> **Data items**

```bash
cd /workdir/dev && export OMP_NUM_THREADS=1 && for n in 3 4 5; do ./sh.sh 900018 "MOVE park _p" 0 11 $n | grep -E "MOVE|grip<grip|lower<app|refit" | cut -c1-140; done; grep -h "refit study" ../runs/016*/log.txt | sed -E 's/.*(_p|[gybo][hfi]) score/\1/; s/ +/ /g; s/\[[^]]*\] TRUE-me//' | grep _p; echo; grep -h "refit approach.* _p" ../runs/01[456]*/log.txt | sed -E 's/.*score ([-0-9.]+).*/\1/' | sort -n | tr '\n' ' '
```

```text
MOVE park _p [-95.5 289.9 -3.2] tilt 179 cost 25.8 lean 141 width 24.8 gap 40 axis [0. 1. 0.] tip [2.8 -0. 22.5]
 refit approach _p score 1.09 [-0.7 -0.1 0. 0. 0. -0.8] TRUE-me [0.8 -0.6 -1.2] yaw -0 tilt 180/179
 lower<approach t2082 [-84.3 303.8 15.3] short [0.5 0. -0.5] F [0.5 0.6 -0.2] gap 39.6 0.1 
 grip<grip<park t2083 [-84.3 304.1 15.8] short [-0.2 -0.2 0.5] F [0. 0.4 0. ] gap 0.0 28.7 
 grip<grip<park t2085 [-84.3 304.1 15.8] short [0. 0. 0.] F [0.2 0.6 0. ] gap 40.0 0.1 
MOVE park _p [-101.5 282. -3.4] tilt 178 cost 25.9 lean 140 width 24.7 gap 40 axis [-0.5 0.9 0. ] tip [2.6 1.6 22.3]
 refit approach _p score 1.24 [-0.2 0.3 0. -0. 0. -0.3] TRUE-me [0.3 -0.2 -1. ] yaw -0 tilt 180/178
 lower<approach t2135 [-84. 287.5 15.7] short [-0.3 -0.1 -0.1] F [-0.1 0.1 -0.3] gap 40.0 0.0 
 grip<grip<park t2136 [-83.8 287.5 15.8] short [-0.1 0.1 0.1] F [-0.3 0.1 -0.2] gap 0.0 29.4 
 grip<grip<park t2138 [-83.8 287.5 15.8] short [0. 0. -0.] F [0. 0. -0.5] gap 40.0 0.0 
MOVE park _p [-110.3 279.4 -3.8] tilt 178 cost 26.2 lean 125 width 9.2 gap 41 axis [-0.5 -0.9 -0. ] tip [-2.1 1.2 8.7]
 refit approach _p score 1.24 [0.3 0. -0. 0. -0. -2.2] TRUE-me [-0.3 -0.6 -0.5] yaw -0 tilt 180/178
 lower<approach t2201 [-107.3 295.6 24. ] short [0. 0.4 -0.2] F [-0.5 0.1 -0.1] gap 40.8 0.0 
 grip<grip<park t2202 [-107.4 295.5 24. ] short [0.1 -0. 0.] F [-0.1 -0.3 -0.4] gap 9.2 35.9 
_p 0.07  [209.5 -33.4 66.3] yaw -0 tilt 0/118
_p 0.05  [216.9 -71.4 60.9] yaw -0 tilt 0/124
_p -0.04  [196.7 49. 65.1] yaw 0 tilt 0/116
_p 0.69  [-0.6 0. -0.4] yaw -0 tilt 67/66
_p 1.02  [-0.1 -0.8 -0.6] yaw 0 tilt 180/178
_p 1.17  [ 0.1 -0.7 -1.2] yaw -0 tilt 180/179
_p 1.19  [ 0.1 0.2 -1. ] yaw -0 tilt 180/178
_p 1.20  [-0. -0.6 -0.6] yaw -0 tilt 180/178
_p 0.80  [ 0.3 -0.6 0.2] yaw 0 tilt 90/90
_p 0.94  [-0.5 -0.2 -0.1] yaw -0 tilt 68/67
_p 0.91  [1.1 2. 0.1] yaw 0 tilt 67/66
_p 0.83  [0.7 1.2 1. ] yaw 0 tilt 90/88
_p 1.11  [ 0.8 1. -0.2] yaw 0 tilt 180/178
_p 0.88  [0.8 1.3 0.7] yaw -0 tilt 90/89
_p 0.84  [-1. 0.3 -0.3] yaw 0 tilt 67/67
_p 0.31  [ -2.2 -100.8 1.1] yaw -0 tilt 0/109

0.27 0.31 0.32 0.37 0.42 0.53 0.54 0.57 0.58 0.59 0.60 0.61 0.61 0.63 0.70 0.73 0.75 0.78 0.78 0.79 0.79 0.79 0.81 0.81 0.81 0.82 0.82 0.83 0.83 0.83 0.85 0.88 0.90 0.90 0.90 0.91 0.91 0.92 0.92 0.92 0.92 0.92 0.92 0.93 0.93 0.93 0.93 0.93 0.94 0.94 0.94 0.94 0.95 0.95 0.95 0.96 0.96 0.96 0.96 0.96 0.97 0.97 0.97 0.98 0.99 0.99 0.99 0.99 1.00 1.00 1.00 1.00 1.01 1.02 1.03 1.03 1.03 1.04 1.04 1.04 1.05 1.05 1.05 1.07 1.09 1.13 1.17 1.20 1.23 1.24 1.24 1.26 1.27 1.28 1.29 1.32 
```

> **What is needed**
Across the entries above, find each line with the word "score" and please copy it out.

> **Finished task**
cd /workdir/dev && export OMP_NUM_THREADS=1 && for n in 3 4 5; do ./sh.sh 900018 "MOVE park _p" 0 11 $n | grep -E "MOVE|grip<grip|lower<app|refit" | cut -c1-140; done; grep -h "refit study" ../runs/016*/log.txt | sed -E 's/.*(_p|[gybo][hfi]) score/\1/; s/ +/ /g; s/\[[^]]*\] TRUE-me//' | grep _p; echo; grep -h "refit approach.* _p" ../runs/01[456]*/log.txt | sed -E 's/.*score ([-0-9.]+).*/\1/' | sort -n | tr '\n' ' '
 refit approach _p score 1.09 [-0.7 -0.1 0. 0. 0. -0.8] TRUE-me [0.8 -0.6 -1.2] yaw -0 tilt 180/179
 refit approach _p score 1.24 [-0.2 0.3 0. -0. 0. -0.3] TRUE-me [0.3 -0.2 -1. ] yaw -0 tilt 180/178
 refit approach _p score 1.24 [0.3 0. -0. 0. -0. -2.2] TRUE-me [-0.3 -0.6 -0.5] yaw -0 tilt 180/178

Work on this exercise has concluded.